それで、実際にそらまめや、さやえんどうや殻のついたピーナッツそして、そらまめのベッドの実物を読んだ後に見せて子ども達にプレゼントしました。そらまめの花の絵も見せてあげました。おはなしの絵と実物を目の当たりにして、やや興奮気味の子ども達が印象的でしたね。
やはり、お豆の美味しい季節5月頃が最適でしょうか。そらまめくんシリーズは『そらまめくんとめだかのこ』『そらまめくんとながいながいまめ』があります。 読み聞かせのポイント・実際例も参照して下さいね。



そりあそび [さとうわきこ 作] 福音館書店

お馴染み、ばばばあちゃんシリーズの1冊です。雪の降る寒い冬の日です。ストーブの前で(近頃では見かけないダルマストーブがなんともいいですね)編物をしているばばばあちゃんの所へこいぬ、こねこ、きつね、ねずみ、たぬき、くま、りす、うさぎと次々ドドーッと飛び込んできました。
そこで、ばばばあちゃんはあったまりかたを皆に教えます。ベッドでトランポリン!ところが勢い余ってベッドが壊れてしまいます。さて、名案!ばばばあちゃんはこれをそりにしてすべろうと言うのです。
とっても楽しいそりあそびに羨ましい気持ちも加えながら子ども達と楽しみました。もちろん、冬のおはなし会で届けました。

他にも『すいかのたね』がありますがこちらは対照的で暑い夏の日のお話ですので、夏のおはなし会向きです。子ども達に人気のある2冊です。
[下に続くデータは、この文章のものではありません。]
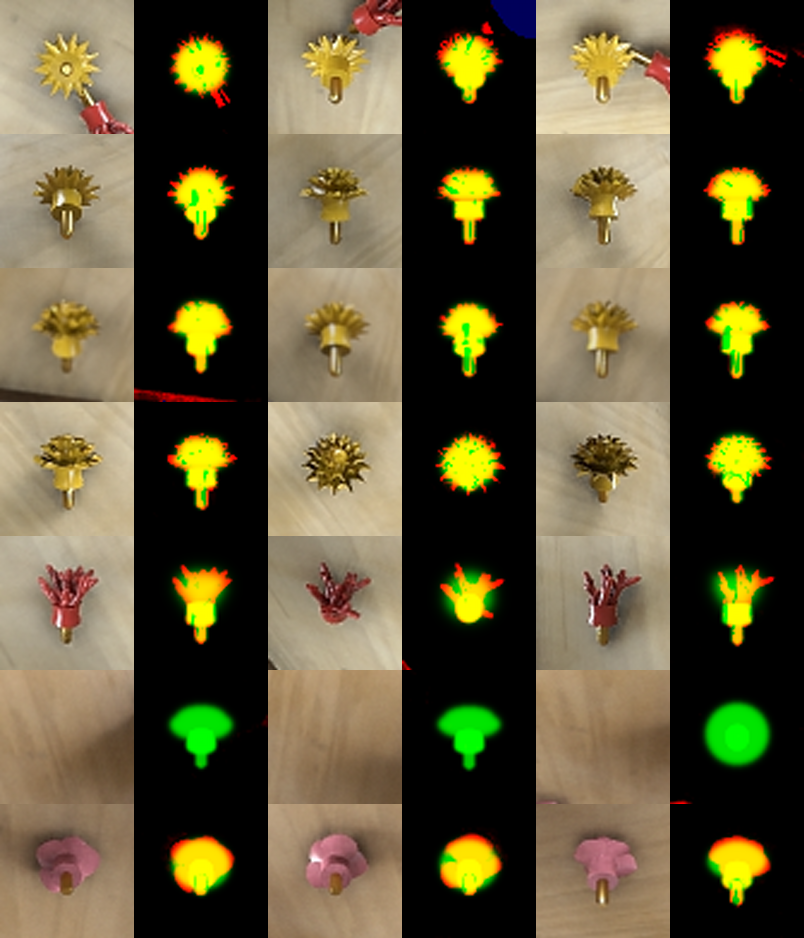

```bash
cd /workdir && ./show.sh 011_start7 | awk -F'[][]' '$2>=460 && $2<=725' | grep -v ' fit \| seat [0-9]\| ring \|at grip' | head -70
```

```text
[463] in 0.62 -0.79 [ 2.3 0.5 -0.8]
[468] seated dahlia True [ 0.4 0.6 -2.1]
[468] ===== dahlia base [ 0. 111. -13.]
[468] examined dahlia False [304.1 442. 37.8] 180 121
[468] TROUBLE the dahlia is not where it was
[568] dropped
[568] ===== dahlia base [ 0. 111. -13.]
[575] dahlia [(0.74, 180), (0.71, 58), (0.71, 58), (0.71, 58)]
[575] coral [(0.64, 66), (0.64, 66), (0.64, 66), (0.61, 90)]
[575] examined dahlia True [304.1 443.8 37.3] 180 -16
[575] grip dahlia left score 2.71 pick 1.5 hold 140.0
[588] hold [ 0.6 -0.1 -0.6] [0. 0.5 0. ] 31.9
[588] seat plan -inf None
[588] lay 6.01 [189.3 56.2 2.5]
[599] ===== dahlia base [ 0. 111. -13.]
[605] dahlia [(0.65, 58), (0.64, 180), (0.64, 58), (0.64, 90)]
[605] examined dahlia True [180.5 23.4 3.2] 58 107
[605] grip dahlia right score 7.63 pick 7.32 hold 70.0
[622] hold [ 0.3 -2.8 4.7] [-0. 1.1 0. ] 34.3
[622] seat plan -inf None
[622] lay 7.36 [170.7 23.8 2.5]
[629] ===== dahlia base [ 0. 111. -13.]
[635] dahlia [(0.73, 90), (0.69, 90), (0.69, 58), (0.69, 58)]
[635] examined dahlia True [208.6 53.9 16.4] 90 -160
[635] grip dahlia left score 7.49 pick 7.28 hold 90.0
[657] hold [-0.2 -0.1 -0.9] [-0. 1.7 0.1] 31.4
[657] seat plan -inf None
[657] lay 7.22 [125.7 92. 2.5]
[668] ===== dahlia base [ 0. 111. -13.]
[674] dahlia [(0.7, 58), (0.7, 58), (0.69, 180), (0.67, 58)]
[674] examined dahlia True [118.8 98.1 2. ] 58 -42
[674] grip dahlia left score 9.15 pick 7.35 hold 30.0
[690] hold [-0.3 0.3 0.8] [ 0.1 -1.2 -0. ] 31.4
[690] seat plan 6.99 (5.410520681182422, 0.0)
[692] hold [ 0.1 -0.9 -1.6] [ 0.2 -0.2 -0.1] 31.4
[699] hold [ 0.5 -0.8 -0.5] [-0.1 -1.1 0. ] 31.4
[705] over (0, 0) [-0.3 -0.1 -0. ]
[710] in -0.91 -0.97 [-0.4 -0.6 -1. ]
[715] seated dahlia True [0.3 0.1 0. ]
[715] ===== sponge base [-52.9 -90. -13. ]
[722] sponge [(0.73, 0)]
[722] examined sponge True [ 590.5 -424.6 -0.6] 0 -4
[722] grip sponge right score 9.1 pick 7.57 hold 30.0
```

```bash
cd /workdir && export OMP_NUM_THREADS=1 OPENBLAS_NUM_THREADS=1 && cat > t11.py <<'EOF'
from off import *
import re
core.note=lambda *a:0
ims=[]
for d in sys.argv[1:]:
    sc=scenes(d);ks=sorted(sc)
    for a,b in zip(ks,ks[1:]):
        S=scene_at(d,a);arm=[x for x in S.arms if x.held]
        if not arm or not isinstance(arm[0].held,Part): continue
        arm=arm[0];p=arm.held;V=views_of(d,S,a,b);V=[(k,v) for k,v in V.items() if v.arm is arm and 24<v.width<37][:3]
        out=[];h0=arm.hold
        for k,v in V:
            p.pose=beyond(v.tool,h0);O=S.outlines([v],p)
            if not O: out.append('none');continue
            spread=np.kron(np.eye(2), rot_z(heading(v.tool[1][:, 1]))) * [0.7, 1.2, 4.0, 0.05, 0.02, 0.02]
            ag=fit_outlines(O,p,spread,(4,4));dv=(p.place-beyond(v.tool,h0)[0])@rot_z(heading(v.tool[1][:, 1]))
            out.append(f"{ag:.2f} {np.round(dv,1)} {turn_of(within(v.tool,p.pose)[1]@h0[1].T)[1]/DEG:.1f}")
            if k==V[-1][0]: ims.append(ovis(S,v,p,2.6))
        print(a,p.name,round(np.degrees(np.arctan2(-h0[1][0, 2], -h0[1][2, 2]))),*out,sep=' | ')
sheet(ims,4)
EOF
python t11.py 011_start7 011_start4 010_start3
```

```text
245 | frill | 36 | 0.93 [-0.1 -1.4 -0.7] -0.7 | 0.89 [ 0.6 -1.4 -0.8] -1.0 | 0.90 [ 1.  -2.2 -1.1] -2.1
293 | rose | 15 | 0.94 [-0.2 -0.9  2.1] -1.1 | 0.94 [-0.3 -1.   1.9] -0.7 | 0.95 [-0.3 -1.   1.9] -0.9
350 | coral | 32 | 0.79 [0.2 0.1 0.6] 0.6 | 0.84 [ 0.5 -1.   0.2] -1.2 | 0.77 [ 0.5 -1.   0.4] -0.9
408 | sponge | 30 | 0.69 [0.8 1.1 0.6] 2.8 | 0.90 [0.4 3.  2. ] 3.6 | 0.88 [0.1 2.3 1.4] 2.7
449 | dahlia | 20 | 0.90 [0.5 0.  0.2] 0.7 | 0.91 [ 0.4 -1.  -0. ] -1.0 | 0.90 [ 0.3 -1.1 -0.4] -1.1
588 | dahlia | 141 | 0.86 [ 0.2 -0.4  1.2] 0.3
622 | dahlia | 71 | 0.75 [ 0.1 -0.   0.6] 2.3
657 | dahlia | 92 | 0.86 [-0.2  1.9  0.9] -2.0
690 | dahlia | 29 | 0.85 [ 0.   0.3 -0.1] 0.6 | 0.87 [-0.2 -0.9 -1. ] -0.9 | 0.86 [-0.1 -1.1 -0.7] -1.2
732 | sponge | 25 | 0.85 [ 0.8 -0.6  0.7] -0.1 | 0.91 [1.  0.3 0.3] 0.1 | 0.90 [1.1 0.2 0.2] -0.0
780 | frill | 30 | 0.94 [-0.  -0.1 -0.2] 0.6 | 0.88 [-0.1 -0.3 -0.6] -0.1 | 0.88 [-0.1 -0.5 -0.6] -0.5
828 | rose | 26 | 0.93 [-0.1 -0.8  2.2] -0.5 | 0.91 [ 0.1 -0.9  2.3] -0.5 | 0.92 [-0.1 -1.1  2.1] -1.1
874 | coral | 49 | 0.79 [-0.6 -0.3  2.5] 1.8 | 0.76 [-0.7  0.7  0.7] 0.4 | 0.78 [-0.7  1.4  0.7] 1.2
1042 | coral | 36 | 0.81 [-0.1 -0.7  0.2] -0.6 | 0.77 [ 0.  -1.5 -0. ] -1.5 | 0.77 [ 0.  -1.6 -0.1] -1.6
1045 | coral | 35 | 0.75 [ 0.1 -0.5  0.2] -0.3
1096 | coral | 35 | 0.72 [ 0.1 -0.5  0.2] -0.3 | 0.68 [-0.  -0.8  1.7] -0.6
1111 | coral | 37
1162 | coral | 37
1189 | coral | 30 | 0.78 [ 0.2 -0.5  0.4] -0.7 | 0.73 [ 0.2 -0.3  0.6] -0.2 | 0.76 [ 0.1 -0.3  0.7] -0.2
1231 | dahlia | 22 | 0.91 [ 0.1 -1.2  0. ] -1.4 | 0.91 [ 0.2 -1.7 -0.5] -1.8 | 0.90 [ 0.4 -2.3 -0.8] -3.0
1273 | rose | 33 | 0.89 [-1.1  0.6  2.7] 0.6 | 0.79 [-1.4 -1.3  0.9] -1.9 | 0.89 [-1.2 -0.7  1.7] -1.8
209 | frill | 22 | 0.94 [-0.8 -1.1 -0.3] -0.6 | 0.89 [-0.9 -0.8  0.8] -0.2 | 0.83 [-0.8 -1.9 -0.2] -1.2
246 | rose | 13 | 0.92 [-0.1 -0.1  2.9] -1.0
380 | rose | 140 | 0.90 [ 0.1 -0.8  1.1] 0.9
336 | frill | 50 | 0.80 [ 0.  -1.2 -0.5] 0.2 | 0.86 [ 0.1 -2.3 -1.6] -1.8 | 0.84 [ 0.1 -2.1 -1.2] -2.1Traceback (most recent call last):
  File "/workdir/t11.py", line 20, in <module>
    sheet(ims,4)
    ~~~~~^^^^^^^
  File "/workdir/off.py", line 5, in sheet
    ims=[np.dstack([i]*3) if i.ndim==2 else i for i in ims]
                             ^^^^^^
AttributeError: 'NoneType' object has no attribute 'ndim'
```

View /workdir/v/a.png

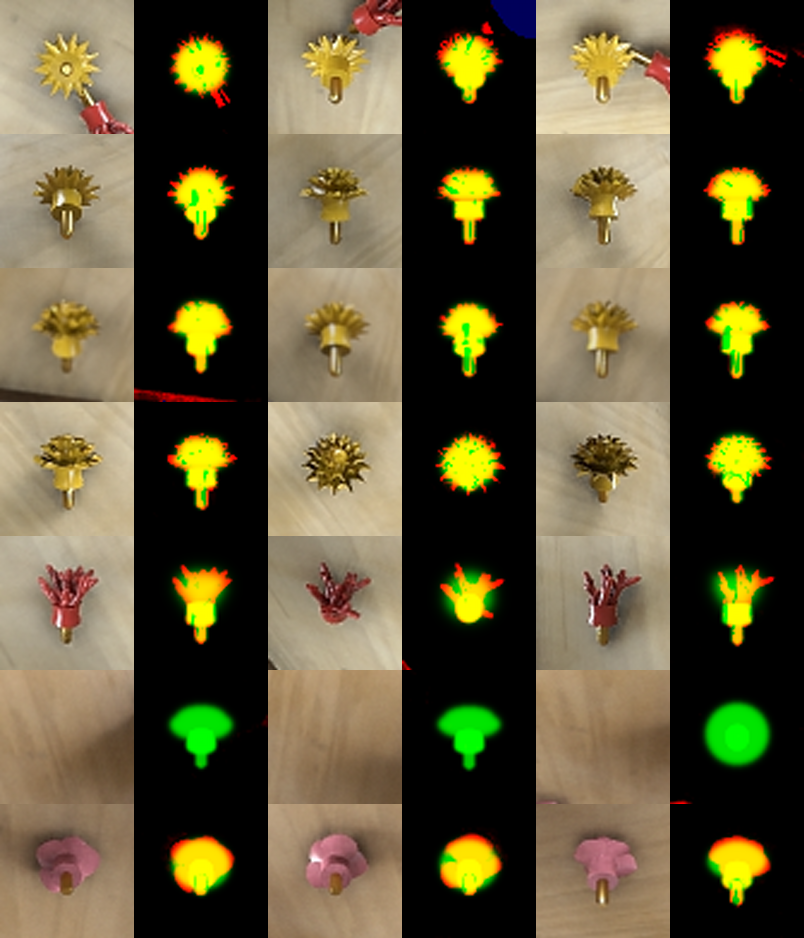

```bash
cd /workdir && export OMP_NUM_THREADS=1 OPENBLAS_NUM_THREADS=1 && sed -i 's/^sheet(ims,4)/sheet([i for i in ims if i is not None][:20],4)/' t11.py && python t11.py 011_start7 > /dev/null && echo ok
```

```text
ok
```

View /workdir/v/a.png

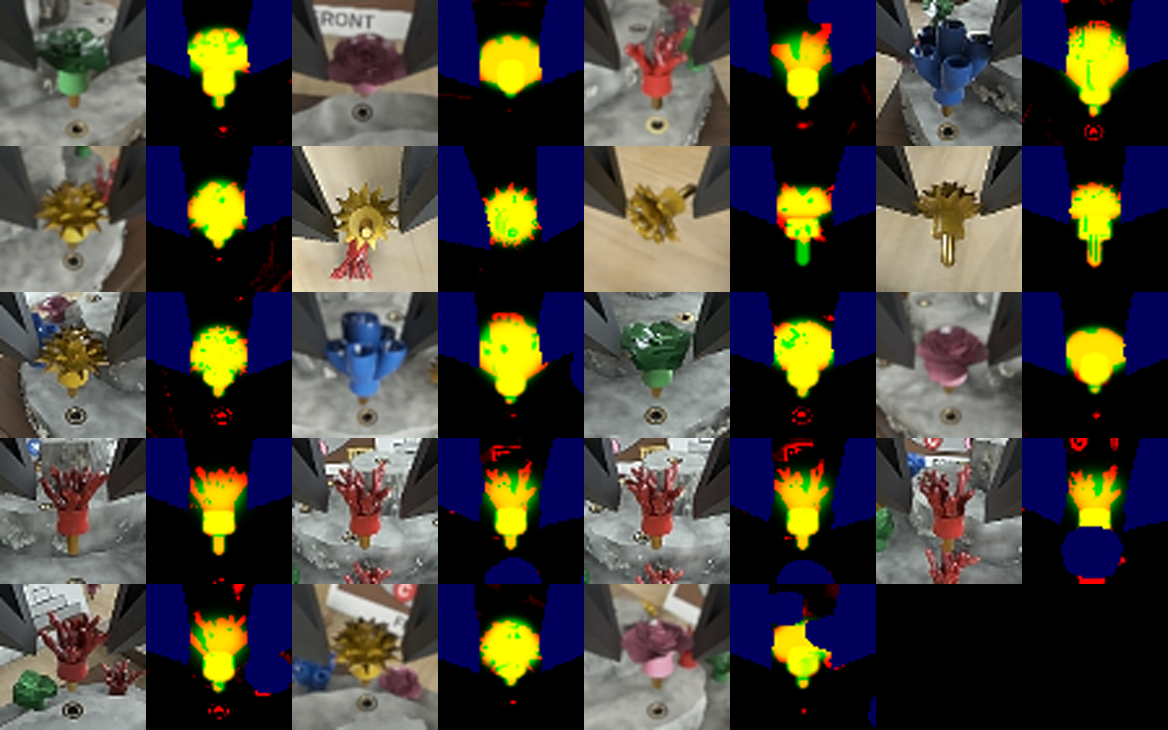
 そんなことってある?   [奥田継夫・文/西村繁男・絵] 福音館書店

 ほのぼのとした三世代同居家族のある春の日のジョギング風景です。今時では珍しい大家族と家の造りや町並みは昭和の後半頃でしょう。(1981年版)ぼくの後に犬のタロウ、お父さん、おじいさん、妹、お母さんの順で2キロのジョギングをスタートしたのですが、途中、おじいさんが隣のおじいさんと立ち話を始め、お父さんがお腹の具合が悪くなり、お母さんはバーゲンに立ち寄り、妹はちょうちょうを追って横道に行ってしまい、分岐点のお宮についた頃には犬のタロウまで・・・でも、家にゴール1着はなぜかぼくでない・・・「こんなことってある?」
西村さんは生活に密着した風景画が多い中、表紙がピンクという春らしい彩りにユーモアたっぷりでほのぼのとした幸せな家族の様子が伝わってきて楽しい。
テレビ絵本で動きのあるアニメーションで紹介されていましたが、ジョギングの道程が見開き一杯に広がっていてじっくり手にとってよくみると面白い発見もありますよ。
春のおはなし会に楽しんだ1冊です。